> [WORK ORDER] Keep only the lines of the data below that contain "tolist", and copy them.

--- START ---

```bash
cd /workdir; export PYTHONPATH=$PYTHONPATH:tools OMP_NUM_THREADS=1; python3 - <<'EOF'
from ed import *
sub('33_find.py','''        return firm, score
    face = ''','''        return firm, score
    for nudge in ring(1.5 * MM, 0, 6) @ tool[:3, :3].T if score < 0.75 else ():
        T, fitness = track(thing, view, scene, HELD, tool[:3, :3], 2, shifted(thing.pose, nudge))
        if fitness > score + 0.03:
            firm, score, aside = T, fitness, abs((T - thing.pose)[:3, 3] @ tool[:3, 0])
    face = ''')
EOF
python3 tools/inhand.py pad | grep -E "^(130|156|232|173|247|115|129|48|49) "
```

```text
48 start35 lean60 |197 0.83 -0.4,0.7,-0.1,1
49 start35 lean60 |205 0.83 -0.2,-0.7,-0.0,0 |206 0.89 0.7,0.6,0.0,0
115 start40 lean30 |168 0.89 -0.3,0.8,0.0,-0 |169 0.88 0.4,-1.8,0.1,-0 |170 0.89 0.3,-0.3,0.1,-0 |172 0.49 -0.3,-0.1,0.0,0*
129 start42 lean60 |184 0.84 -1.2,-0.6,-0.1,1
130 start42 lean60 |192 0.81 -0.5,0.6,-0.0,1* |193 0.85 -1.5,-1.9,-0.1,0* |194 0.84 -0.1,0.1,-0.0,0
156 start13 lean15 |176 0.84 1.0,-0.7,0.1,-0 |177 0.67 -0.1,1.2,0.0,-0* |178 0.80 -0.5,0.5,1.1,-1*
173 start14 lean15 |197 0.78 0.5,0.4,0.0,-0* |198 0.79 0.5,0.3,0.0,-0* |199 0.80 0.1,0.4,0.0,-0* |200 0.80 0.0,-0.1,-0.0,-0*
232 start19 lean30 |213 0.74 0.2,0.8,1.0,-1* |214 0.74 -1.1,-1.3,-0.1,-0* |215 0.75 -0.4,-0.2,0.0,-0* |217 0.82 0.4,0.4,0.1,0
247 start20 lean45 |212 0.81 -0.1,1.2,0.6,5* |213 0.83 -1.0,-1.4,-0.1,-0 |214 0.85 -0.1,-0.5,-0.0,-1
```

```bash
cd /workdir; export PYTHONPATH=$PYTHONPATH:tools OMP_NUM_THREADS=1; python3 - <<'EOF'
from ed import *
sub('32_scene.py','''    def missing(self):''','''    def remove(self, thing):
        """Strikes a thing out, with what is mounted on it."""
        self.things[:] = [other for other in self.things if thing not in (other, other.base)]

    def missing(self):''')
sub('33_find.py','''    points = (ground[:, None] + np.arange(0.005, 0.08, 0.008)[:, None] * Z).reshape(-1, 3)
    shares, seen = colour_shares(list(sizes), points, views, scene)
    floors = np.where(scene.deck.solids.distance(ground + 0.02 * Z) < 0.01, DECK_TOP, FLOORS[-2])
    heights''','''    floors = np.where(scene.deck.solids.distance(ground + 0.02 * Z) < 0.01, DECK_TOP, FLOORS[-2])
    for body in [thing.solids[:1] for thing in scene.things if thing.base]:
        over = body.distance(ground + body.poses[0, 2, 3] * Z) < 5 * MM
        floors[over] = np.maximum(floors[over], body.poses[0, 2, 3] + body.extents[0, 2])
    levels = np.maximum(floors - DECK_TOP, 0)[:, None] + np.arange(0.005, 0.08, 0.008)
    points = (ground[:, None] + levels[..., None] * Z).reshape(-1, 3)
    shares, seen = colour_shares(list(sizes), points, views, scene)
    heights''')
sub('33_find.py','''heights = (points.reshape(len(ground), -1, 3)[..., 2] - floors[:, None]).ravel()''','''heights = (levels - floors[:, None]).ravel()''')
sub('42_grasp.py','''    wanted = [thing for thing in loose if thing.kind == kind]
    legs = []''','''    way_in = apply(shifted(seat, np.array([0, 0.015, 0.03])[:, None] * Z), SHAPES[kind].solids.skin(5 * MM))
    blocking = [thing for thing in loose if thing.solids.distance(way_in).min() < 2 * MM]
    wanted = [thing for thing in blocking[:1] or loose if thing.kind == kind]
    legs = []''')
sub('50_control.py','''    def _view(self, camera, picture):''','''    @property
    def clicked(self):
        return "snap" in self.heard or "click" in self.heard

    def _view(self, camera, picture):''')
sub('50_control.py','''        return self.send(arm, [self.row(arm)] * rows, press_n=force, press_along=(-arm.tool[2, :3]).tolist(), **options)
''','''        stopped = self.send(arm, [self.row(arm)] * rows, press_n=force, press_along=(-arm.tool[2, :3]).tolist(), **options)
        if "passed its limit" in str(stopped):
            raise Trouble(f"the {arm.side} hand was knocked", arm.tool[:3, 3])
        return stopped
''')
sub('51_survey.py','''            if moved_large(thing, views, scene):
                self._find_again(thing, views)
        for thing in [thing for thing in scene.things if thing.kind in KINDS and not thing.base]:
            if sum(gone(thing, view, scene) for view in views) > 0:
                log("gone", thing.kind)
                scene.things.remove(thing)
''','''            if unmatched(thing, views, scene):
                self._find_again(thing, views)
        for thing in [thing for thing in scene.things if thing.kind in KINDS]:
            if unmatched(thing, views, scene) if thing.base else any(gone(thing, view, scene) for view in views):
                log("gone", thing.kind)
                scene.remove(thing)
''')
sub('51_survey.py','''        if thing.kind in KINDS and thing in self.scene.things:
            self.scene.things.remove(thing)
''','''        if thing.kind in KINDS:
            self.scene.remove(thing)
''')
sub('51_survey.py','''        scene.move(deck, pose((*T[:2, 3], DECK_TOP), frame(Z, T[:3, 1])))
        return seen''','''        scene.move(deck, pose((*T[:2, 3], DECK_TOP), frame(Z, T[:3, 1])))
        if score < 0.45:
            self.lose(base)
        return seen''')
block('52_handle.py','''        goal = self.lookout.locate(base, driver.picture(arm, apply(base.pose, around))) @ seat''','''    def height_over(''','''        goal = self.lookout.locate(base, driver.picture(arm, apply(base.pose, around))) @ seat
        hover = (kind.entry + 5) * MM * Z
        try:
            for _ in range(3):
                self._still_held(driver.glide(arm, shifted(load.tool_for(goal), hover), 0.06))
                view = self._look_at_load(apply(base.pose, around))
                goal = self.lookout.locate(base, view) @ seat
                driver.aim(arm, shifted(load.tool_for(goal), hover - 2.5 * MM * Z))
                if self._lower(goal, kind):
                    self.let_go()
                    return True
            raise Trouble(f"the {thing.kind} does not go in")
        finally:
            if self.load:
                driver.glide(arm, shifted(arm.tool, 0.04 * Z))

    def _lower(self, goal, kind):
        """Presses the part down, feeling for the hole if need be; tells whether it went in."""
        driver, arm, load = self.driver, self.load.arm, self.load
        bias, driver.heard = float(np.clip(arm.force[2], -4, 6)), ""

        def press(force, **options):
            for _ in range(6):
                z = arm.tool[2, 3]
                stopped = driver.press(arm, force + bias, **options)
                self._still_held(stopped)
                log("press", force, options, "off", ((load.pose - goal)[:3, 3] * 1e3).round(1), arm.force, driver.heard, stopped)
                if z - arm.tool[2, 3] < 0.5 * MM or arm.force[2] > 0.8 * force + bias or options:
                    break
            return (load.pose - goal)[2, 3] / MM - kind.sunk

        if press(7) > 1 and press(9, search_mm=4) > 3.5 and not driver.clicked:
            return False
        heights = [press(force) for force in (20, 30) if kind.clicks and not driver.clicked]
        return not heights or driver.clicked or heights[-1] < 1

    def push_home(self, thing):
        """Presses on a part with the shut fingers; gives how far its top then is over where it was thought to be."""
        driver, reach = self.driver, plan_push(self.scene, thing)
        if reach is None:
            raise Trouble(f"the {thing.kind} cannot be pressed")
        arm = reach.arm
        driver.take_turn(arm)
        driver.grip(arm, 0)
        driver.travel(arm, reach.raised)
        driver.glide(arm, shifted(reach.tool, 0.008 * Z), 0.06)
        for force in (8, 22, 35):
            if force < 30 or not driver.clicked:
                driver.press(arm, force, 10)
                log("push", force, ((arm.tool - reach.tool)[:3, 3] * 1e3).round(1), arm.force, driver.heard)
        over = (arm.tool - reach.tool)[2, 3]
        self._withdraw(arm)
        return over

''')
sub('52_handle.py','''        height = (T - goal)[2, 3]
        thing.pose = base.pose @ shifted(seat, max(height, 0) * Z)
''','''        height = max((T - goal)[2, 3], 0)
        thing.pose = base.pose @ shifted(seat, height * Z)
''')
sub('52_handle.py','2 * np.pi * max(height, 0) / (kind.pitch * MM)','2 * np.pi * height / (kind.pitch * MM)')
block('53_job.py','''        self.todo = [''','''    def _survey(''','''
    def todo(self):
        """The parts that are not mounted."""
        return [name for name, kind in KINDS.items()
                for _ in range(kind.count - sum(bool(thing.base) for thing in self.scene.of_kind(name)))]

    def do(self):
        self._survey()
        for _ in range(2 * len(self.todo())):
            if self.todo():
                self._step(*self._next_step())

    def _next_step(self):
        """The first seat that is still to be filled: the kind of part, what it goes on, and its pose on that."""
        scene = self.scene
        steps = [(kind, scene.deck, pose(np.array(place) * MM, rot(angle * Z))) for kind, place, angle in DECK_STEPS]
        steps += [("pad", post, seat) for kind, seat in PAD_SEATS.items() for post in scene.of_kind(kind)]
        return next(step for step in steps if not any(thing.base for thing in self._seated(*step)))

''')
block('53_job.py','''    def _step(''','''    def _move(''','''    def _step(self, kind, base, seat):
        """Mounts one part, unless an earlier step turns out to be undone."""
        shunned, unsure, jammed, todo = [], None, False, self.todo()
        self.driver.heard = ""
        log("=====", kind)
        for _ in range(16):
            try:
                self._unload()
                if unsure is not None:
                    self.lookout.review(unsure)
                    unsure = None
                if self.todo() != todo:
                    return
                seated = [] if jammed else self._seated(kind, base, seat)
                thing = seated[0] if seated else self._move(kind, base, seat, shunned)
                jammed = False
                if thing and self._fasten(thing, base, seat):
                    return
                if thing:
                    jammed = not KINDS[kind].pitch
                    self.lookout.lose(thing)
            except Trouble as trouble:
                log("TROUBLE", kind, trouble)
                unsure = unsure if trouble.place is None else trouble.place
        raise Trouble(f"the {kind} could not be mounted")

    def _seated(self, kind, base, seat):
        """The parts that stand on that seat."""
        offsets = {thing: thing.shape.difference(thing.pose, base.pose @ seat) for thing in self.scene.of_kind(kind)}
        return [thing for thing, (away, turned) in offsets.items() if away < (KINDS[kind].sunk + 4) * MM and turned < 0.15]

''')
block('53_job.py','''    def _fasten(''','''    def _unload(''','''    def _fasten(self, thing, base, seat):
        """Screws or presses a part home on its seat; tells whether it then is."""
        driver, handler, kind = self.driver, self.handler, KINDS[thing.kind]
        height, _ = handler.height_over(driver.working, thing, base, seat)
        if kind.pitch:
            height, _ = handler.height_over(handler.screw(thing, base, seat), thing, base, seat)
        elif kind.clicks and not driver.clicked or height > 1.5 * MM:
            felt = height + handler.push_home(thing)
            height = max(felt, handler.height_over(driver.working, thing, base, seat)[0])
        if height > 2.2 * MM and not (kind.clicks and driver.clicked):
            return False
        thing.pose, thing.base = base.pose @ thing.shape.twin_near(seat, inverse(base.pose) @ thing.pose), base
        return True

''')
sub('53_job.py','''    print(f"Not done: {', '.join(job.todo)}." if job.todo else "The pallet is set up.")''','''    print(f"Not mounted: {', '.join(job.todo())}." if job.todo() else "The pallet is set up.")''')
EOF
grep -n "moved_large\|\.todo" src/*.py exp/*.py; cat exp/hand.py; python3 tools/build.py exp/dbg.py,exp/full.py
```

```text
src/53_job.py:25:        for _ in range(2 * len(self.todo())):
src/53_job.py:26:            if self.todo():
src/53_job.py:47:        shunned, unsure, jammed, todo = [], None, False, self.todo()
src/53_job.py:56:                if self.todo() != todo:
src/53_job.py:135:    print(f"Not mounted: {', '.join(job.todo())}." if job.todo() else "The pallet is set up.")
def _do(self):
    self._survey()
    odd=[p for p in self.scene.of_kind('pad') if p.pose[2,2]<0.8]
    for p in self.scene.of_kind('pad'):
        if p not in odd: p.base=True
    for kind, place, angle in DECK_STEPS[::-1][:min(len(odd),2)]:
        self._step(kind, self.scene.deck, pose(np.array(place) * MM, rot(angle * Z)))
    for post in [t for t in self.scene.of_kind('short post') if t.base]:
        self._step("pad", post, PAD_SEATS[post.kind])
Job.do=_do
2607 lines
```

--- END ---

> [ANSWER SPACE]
sub('50_control.py','''        return self.send(arm, [self.row(arm)] * rows, press_n=force, press_along=(-arm.tool[2, :3]).tolist(), **options)
''','''        stopped = self.send(arm, [self.row(arm)] * rows, press_n=force, press_along=(-arm.tool[2, :3]).tolist(), **options)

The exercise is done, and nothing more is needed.